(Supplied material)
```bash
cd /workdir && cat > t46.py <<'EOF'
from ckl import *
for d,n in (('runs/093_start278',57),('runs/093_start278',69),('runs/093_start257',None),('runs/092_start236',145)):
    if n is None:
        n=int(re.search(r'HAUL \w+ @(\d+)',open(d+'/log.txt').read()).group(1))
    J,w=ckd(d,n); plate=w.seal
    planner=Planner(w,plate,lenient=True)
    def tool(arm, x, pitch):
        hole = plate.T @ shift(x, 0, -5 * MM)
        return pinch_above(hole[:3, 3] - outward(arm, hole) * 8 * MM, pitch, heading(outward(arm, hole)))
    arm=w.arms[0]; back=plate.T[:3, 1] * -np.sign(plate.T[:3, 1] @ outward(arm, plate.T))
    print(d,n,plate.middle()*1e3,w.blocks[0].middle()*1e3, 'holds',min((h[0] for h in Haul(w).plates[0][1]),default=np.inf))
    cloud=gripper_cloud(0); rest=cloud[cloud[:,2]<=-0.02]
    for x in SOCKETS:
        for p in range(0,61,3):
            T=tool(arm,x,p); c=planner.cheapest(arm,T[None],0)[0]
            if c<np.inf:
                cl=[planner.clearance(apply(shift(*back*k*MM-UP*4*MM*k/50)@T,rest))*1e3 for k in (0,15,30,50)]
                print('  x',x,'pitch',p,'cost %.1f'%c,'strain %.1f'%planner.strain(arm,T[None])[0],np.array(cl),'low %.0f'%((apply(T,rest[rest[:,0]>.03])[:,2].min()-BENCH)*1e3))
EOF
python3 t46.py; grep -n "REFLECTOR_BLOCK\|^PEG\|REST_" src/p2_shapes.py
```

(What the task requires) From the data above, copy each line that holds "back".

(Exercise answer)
    arm=w.arms[0]; back=plate.T[:3, 1] * -np.sign(plate.T[:3, 1] @ outward(arm, plate.T))
                cl=[planner.clearance(apply(shift(*back*k*MM-UP*4*MM*k/50)@T,rest))*1e3 for k in (0,15,30,50)]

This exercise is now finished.